Daily Market Reports | May 27 2025
This story features WISETECH GLOBAL LIMITED, and other companies. For more info SHARE ANALYSIS: WTC
The company is included in ASX50, ASX100, ASX200, ASX300, ALL-ORDS and ALL-TECH
US and UK markets were closed last night, but a Sunday evening repreive from President Trump to delay 50% tariffs on Europe to July 9 post a conversation with EC President Von der Leyen was enough to kick start buying in European stocks. The ASX200 futures are positive after a flat trading session yesterday.
World Overnight | |||
SPI Overnight | 8410.00 | + 19.00 | 0.23% |
S&P ASX 200 | 8361.00 | + 0.10 | 0.00% |
S&P500 | 5802.82 | – 39.19 | – 0.67% |
Nasdaq Comp | 18737.21 | – 188.53 | – 1.00% |
DJIA | 41603.07 | – 256.02 | – 0.61% |
S&P500 VIX | 20.57 | + 0.29 | 1.43% |
US 10-year yield | 4.51 | 0.00 | 0.00% |
USD Index | 98.87 | – 0.14 | – 0.14% |
FTSE100 | 8717.97 | – 21.29 | – 0.24% |
DAX30 | 24027.65 | + 398.07 | 1.68% |
Good Morning,
President Trump’s backflip, known increasingly as the TACO trade (Trumo always chickens out) on 50% European tariffs, underpinned a rally in Euro stocks with US futures up, and the ASX futures also pointing to a positive start on Tuesday.
The ASX200 ended flat on Monday. Five of the eleven sectors rose, with Information technology up 1.1%, underpinned by a rally in WiseTech Global ((WTC)) shares of 4.7%, post e2Open acquisition confirmation.
Uranium and gold stocks recorded gains and Utilities were the weakest due to Origin Energy’s ((ORG)) revised FY25 guidance with US business Octopus Energy expected to report a loss of -$100m versus previous guidance of $100m profit.
What happened overnight: Extract from NAB Markets Today Research
Unsurprisingly, given the US and UK enjoyed a Monday holiday, we have had a quiet start to the new week. Of note, President Trump’s decision to backtrack on his threat to impose higher trade tariffs on Europe, instead agreeing to a new deadline, supported equity markets with the Euro Stoxx600 index up 1%, fully reversing Friday’s decline.

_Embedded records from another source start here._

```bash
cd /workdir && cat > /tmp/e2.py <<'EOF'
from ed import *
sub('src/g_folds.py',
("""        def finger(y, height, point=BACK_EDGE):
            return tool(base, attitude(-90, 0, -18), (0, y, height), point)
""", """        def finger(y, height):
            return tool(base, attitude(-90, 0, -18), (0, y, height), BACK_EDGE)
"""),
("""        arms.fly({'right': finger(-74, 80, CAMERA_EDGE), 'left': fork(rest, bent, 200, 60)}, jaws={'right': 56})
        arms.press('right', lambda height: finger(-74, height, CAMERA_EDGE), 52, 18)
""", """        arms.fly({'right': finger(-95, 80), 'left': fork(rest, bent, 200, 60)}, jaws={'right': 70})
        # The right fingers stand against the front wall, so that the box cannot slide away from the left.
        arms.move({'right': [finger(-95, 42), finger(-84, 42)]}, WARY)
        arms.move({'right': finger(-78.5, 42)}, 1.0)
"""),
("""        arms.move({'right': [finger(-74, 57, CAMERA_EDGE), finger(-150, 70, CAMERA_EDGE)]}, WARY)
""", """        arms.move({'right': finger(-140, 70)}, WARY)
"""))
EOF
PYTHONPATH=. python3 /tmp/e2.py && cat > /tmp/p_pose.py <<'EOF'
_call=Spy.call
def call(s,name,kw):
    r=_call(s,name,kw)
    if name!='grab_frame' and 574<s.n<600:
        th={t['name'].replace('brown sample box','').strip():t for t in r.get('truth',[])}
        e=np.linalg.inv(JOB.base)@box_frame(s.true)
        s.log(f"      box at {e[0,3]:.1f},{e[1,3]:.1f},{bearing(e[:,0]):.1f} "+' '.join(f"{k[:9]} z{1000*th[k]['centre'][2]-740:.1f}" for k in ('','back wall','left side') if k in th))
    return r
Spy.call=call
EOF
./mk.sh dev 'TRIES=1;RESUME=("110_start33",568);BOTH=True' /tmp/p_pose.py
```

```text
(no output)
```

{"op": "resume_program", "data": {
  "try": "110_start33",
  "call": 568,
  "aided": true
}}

In what has become a recurring pattern, after threatening to impose higher tariffs on the EU (50%) on Friday, noting the region was too difficult to deal with, early yesterday following a telephone conversation with EC President Von der Leyen, President Trump backed down on the tariff threat and agreed to extend the negotiation deadline to 9 July.
The news has been supportive for EU and US equities. Continental European equity markets closed in the green with the Eurostoxx600 index up 0.99%, effectively reversing Friday’s losses.
The US cash market was closed on Monday, but US equity futures are higher with the S&P futures 1.27% and the NASDAQ futures up 1.097%.
Of note China’s CSI 300 and the Hang Seng closed lower on Monday, down -0.57% and -1.35% respectively.
EV stock were sold heavily following news BYD (China’s leading EV manufacturer) announcement to slash prices of up to -34% on 22 of its electric and plug-in hybrid models.
China doesn’t sell EVs in America so this is not a direct response to the US China trade war but does illustrate the deflationary winds blowing from China.
Moving onto FX, early yesterday, news that President Trump had retracted his EU tariff threat and agreed to a later deadline triggered a broad USD sell off with the euro briefly moving above 1.14, while GBP almost touched 1.36.
Similarly, the AUD traded above 65c printing a new year to date high of 0.6537 with the kiwi also recording a fresh 2025 high of 0.6032. All these moves reversed overnight with the USD regaining some strength.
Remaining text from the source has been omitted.